KM is a Bad Bet?
Stephen Bounds has a fascinating piece of calculation using Monte Carlo simulations on the likely benefits of KM interventions targetted at preventing knowledge failures. He concludes:
“In particular, the outcomes of my experimentation suggest that many across-the-board KM … untargeted interventions inevitably try to achieve smaller improvements across the board, typically in situations where there is a low probability of failures occurring. The Monte Carlo simulations demonstrate that for a substantial number of organisations, even successful attempts to reduce knowledge failure risk by, say, 10% may have a negligible effect on bottom-line savings over a sustained period of time.”
I’m not sure that something as context-dependent as KM can successfully be modelled using a method more suited to chaotic environments than humanly complex environments, especially when the unit of measure is reduced to a financial one.

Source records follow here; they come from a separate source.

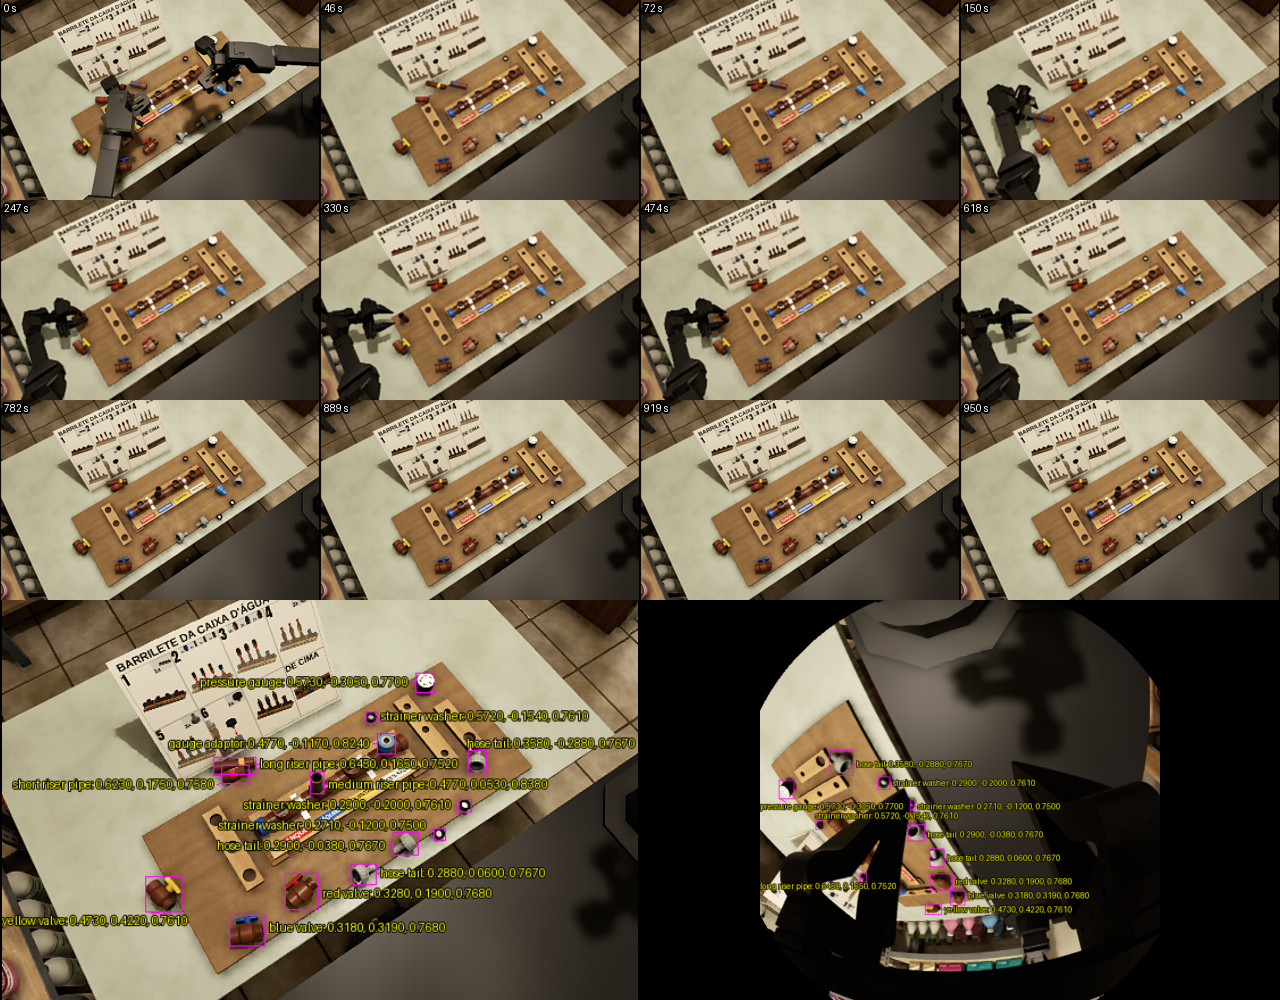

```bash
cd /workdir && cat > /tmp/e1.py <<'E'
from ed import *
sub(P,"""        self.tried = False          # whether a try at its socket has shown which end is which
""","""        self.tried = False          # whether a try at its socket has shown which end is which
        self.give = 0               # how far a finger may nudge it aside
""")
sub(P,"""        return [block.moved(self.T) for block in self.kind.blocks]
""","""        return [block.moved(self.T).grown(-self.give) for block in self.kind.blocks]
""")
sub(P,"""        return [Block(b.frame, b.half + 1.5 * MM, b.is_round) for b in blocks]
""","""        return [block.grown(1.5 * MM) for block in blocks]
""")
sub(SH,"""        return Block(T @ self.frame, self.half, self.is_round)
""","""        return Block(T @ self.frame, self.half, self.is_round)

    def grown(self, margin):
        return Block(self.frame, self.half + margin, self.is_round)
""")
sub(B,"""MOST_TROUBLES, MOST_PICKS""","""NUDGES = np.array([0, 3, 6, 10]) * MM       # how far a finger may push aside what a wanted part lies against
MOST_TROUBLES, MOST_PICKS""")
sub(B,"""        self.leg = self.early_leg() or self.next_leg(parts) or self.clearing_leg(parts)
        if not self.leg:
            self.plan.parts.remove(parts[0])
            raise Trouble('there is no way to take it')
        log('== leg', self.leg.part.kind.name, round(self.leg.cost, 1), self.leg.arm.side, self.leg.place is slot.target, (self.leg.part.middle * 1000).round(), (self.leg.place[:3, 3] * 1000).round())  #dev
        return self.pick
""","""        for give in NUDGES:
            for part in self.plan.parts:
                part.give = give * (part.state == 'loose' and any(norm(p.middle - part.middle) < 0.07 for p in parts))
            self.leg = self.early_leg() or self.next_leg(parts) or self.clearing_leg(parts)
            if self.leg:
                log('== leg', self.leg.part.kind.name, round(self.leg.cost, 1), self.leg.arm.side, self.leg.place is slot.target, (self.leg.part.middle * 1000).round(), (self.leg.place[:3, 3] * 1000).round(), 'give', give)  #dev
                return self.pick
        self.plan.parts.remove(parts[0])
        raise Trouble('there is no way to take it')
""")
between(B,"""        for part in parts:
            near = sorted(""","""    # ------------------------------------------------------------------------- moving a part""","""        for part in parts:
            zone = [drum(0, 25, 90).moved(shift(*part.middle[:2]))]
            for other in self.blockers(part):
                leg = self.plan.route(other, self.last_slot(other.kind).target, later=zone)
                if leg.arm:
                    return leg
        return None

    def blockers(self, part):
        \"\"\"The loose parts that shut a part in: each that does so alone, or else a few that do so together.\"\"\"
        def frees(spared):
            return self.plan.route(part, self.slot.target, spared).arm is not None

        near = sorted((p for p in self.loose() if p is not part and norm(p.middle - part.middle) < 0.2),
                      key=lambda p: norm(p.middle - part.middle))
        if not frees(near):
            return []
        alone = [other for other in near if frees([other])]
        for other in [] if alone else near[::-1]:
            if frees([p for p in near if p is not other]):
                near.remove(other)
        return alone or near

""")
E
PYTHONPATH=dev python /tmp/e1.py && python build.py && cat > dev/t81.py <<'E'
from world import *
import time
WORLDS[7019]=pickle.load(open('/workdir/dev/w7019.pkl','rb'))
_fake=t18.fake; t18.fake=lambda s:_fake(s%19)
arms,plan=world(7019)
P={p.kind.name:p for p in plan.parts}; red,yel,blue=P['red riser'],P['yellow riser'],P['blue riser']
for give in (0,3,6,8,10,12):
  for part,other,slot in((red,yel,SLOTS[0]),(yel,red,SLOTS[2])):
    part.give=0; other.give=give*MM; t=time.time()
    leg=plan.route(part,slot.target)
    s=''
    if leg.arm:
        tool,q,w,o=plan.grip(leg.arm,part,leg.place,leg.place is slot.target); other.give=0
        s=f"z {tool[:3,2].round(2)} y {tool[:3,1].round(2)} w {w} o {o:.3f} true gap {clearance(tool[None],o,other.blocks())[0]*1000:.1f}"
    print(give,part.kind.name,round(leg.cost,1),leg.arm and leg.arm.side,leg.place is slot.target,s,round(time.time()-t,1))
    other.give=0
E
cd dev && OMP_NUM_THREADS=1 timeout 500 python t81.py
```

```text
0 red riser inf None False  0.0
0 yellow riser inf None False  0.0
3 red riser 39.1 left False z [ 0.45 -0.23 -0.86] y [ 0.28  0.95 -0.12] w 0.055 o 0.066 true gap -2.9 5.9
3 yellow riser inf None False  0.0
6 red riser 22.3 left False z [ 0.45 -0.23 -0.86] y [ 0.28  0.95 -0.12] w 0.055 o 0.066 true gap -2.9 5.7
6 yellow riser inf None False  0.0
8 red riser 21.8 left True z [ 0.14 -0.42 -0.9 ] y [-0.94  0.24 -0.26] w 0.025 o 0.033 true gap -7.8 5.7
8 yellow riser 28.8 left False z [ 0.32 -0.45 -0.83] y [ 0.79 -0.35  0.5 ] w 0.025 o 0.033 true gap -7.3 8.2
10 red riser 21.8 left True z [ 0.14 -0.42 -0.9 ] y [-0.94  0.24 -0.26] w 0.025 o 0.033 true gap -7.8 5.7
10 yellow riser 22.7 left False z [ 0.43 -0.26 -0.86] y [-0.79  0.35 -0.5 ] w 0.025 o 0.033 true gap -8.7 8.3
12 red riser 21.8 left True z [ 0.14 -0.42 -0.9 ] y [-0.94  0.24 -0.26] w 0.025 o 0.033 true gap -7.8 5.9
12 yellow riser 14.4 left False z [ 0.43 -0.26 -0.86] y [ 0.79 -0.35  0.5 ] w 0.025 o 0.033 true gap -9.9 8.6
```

Human systems have intrinsic ambiguity in them, especially when you try to resolve things down to financial measures. For example, the work involved in addressing small knowledge failures might be legitimately identified by different parties either as an avoidable cost or as an investment in building the experience of a new member of staff, depending on the context or even the stance of the interpreter. So I’m reading this as more of an interesting exercise in raising questions and identifying issues for exploration, than in addressing the old, simplistic ROI debate.
And of course it does not address other reasons for doing KM apart from cost reduction/avoidance – eg if KM is simply the price for staying in the competitive game or insurance against major calamity.